Essa é a parte da personalidade humana que quer desenvolver-se e tornar-se completa".
Jung


Nesta entrevista, a psicóloga e analista junguiana Rosemeire Zago, desvenda o arquétipo (imagem do inconsciente) da criança interior, sua importância e como resgatá-la.

- O que é a criança interior?
Rosemeire: Para a realidade psicológica, a criança é um símbolo para expressar um fato psíquico. A criança interior representa a totalidade na nossa psique, a renovação psicológica, é nossa verdadeira essência. Nela estão presentes as lembranças ruins, os traumas, como também lembranças alegres, que posteriormente utilizamos como imagens âncoras.

- Qual é a importância em encontrar a criança interior?
Rosemeire: É importante entrar em contato com a criança interior para vivenciar o processo de individuação, ou seja, nosso crescimento. É a descoberta de nós mesmos.

Isso se dá quando entramos em contato com nossos reais sentimentos, principalmente as dores que foram reprimidas por pura sobrevivência, identificando as necessidades emocionais não supridas, as máscaras que criamos para suportar as dores e a negação do "self", o verdadeiro eu. O mais importante é validar todos os sentimentos reprimidos, o que fará toda diferença no processo de cura.

É preciso amar primeiro nossa criança, para depois amarmos outras pessoas e recebermos amor; do contrário, sempre escolheremos, inconscientemente, relacionamentos doentes e destrutivos, recriando padrões da infância. Possuímos uma única arma contra dificuldades internas: a descoberta emocional da verdade sobre a história de nossa infância, que muitas vezes inclui abusos e muito sofrimento em silêncio.

Hoje o resgate da criança interior é o elemento mais importante do trabalho terapêutico. Ouvir essa criança é essencial ao processo de tornar-se único. A necessidade de encontrar a criança interior faz parte da jornada de todo ser humano que se encaminha na direção do autoconhecimento e de sua totalidade.

Ninguém teve uma infância perfeita. Todos nós carregamos questões inconscientes que não foram resolvidas. Sabemos que 80 a 95% das pessoas não receberam atenção adequada quando criança, assim o resgate da criança interior se torna a tarefa da maioria das pessoas. Afinal, o que há de mais rico e sagrado dentro de cada um de nós e que ninguém nunca poderá pegar, roubar ou levar, se não tiver o seu consentimento? Seus sentimentos. E só chegamos a ele através da criança interior. Infelizmente, muitos adultos não sabem que suas dificuldades têm origem em seus primeiros anos, e segundo pesquisas recentes, desde a concepção. Entrar em contato com a criança ferida é romper com o sofrimento do silêncio de todos os abusos sofridos na infância.

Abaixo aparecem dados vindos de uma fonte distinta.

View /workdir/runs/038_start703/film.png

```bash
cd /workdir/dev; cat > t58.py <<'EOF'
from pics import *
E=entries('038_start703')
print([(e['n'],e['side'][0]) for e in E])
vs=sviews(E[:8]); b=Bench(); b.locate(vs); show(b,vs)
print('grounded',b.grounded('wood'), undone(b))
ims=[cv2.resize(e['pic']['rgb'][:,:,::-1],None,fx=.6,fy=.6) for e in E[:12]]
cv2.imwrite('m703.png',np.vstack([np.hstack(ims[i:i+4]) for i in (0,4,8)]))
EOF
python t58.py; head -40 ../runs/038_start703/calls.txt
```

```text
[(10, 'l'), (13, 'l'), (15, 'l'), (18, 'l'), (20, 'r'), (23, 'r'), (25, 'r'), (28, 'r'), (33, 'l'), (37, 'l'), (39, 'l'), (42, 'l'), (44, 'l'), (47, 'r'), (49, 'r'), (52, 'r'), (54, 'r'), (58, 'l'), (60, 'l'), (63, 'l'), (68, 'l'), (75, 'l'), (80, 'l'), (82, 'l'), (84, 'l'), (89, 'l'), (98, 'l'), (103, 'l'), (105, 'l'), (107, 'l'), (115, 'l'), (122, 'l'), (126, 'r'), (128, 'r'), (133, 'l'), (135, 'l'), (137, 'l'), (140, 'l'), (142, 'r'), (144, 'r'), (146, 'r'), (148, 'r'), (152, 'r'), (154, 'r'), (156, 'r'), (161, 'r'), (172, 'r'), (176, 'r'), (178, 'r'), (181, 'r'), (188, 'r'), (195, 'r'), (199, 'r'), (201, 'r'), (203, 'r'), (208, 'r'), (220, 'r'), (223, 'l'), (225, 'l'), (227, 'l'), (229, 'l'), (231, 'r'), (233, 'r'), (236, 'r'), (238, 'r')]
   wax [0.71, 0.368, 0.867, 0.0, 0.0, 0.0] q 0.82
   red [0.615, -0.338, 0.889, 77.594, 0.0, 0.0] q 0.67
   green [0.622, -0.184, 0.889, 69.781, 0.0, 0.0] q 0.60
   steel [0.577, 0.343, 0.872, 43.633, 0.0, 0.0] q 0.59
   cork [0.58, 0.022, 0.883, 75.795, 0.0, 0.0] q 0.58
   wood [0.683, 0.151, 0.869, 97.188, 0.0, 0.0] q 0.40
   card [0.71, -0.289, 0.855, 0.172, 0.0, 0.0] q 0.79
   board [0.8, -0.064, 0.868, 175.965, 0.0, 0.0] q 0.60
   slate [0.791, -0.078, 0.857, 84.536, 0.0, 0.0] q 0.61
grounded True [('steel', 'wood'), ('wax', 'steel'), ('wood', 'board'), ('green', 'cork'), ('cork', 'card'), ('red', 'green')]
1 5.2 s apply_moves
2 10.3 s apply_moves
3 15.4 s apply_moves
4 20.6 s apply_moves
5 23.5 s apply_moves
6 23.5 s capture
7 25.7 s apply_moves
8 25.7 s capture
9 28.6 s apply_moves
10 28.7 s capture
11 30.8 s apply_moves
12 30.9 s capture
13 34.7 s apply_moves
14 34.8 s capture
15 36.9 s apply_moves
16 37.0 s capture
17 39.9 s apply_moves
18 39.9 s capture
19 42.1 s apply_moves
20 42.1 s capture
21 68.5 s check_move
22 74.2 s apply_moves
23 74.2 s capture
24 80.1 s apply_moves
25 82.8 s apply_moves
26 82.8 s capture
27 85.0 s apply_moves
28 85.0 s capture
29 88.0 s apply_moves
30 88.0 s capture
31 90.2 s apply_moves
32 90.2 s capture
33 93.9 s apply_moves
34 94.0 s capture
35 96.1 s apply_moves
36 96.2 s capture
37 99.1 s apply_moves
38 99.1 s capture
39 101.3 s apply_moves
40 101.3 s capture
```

- Onde vive a criança interior?
Rosemeire: Simbolicamente encontramos nossa criança escondida atrás da porta, embaixo da cama, ou dentro de um armário. É como se ela ficasse "congelada" nos momentos de intenso sofrimento, decorrentes de abusos sofridos nos primeiros anos de vida. E a sua criança, onde ela está escondida?
Mas ela também está em nossas fantasias, devaneios, sonhos, desejos, imaginações, intuições e principalmente, em nossas emoções. Quando você chora, quem está chorando é sua criança: abandonada, sozinha. Está presente também na parte de nossa psique que vivencia a angústia, a dor e o sofrimento; como também quando você brinca, tem prazer naquilo que faz. Quando você cria algo também é sua criança, ela é nossa maior fonte de criatividade.

- Todos nós temos essa criança?
Rosemeire: Sim. Todos nós tivemos uma infância, feliz ou não.
A criança sobrevive dentro de nós e está aguardando o reconhecimento de sua presença.

Ainda existe uma criança viva em cada um de nós que continua precisando de pai e mãe. E nós devemos nos tornar pai e mãe dessa criança, oferecendo a ela compreensão, amparo, atenção, carinho e amor, e principalmente validar de seus sentimentos reprimidos. A criança precisa urgente de quem suporte junto com ela seu sofrimento e angústia.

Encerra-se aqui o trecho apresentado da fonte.